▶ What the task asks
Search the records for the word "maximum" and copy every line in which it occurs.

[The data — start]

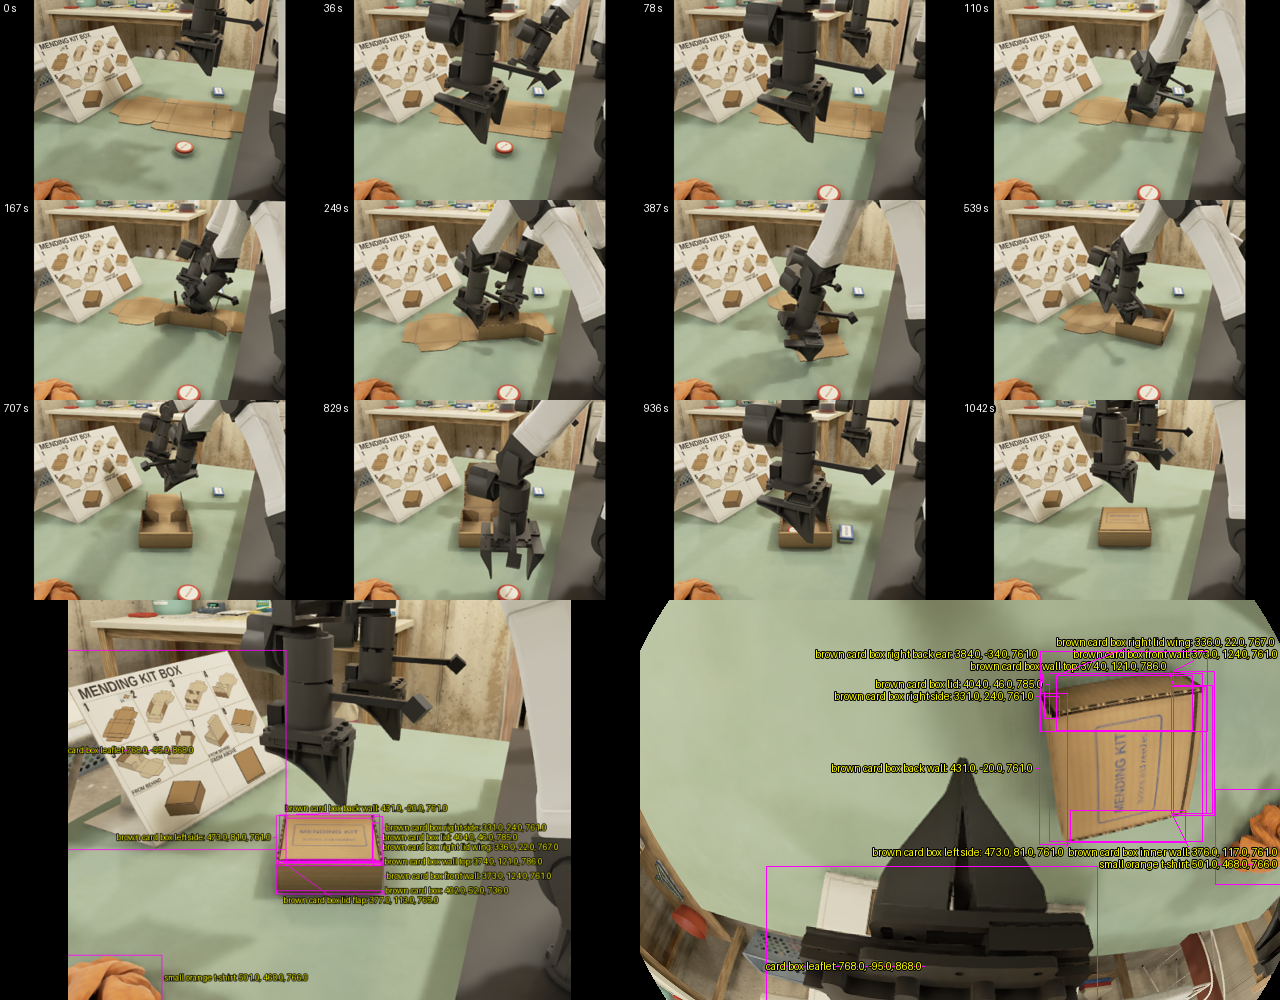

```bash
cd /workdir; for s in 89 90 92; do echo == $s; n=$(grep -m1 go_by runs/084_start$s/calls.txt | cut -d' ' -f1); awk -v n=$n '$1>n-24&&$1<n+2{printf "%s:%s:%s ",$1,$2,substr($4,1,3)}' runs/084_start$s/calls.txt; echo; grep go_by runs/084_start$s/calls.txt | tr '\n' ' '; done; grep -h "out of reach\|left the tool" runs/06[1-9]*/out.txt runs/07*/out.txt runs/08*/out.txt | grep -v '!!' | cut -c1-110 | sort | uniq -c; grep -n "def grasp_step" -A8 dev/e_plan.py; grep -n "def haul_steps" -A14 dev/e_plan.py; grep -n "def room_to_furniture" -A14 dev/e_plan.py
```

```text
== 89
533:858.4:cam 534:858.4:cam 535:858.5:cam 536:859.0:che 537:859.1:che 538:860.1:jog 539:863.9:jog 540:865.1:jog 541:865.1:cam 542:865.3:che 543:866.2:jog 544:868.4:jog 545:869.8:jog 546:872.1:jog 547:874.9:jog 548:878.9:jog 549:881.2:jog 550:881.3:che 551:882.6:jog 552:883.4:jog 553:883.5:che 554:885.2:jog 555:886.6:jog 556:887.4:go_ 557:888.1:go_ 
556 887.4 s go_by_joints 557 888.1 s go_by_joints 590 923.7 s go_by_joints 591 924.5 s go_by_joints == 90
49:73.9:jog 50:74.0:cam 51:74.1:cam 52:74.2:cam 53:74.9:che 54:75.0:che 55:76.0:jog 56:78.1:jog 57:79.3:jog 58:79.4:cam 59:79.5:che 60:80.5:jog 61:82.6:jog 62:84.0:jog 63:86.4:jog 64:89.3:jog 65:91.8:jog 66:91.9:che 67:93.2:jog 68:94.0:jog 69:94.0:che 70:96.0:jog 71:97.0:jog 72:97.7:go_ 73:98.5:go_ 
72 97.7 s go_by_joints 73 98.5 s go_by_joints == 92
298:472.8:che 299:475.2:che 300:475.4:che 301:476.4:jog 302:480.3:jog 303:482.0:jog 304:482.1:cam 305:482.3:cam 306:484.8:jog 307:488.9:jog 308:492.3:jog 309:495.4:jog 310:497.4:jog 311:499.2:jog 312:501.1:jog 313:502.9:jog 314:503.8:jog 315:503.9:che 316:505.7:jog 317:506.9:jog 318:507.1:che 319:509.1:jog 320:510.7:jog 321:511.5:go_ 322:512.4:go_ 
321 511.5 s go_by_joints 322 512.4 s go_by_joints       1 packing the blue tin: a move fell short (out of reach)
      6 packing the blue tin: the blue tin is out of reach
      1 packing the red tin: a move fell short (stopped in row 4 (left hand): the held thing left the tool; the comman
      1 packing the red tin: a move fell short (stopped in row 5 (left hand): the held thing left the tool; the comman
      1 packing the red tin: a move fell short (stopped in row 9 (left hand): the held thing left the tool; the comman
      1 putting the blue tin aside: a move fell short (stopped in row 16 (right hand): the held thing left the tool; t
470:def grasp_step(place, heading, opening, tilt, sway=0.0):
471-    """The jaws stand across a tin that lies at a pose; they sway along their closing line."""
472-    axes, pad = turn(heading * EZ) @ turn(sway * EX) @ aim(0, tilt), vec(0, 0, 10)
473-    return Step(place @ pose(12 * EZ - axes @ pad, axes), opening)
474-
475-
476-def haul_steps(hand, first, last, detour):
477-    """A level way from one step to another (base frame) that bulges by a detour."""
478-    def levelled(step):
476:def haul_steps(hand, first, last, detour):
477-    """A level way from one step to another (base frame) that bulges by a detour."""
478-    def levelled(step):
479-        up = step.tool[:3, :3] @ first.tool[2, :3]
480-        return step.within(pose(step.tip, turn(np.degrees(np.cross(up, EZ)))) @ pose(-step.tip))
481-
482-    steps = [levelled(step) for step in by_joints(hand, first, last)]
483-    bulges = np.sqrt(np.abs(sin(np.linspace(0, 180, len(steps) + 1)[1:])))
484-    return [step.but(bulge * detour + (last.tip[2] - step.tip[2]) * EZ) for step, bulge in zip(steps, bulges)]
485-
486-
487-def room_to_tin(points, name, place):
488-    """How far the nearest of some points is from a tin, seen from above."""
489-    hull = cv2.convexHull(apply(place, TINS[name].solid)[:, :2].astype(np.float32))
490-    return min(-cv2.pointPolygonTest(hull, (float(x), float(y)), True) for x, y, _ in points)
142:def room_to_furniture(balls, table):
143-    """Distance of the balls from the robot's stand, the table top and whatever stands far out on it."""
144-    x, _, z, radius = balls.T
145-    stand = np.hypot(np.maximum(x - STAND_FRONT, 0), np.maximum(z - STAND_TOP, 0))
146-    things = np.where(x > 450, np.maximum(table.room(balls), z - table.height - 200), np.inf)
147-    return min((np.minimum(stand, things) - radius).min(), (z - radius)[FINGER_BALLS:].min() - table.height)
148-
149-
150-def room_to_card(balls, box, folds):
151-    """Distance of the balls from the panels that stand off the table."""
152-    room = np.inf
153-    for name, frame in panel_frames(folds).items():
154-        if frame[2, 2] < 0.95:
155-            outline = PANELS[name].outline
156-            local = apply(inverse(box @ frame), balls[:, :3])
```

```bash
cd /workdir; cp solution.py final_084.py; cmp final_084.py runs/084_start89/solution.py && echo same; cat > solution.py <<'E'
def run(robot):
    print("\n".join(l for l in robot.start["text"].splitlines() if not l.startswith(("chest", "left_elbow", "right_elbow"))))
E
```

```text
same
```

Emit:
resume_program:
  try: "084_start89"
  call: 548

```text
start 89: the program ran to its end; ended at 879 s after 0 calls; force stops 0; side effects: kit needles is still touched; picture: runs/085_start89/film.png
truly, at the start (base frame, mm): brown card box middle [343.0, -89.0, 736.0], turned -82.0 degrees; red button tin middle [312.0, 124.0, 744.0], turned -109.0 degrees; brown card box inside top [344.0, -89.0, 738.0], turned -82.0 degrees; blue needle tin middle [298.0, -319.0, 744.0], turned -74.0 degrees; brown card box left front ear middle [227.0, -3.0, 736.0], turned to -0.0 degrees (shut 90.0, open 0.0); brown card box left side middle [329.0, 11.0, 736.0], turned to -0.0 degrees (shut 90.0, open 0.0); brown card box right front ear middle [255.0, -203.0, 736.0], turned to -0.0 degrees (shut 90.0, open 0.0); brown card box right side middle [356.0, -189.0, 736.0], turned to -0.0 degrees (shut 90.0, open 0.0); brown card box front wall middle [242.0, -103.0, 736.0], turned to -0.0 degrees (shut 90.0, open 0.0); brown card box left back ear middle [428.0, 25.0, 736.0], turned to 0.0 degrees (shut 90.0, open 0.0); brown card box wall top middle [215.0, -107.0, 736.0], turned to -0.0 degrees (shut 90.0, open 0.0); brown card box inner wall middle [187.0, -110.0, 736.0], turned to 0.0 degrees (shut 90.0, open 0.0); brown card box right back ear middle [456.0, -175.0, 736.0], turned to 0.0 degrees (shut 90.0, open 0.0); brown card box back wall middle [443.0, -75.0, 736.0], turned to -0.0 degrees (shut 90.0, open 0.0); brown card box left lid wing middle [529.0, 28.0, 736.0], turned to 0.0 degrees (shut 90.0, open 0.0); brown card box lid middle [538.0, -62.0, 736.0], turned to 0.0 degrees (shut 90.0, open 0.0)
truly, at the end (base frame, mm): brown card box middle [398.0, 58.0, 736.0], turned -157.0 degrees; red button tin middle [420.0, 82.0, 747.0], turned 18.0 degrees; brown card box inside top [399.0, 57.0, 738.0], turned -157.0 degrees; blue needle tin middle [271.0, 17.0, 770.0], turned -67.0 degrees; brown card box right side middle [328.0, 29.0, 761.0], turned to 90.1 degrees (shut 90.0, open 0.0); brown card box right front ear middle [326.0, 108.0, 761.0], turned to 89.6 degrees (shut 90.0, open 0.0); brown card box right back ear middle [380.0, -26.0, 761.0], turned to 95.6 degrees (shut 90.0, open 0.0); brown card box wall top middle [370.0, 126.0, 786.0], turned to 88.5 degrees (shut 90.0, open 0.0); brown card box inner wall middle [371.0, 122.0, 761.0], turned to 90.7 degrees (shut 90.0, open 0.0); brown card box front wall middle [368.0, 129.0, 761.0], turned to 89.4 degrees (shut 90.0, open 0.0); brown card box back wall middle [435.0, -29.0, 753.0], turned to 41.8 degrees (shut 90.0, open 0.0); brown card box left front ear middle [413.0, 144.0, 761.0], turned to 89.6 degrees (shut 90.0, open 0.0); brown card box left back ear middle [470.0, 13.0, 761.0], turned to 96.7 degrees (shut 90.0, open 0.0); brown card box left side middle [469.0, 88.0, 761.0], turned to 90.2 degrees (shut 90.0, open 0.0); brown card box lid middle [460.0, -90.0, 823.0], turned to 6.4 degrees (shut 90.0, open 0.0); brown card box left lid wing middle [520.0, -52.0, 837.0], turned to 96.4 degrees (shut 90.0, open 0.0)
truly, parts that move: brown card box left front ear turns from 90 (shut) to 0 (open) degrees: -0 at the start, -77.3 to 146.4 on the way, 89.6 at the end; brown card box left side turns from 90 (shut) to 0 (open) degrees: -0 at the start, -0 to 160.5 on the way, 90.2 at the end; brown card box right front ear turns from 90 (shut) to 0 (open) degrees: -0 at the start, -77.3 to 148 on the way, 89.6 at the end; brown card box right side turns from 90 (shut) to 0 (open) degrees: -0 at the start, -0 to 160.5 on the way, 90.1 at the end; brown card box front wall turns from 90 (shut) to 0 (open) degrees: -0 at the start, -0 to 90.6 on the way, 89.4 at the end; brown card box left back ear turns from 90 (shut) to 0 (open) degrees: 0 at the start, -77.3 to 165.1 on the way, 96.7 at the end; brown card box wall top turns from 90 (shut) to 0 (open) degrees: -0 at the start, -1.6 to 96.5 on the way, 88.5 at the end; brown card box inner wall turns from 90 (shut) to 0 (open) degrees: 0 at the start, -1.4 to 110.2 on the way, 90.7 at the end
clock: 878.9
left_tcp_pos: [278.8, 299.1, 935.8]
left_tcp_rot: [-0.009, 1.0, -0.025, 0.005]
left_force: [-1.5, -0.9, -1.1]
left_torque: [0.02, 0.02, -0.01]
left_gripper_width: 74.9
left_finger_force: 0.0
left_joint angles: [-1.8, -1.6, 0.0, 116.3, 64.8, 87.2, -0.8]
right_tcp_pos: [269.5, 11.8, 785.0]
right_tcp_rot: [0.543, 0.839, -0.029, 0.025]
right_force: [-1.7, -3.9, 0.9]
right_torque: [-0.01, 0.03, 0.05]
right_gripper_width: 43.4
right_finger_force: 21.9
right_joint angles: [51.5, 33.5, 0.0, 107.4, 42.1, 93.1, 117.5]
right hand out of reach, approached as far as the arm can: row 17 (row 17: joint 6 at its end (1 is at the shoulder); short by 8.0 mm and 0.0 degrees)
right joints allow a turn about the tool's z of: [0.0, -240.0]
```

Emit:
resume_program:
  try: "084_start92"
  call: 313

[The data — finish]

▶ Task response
145-    stand = np.hypot(np.maximum(x - STAND_FRONT, 0), np.maximum(z - STAND_TOP, 0))
146-    things = np.where(x > 450, np.maximum(table.room(balls), z - table.height - 200), np.inf)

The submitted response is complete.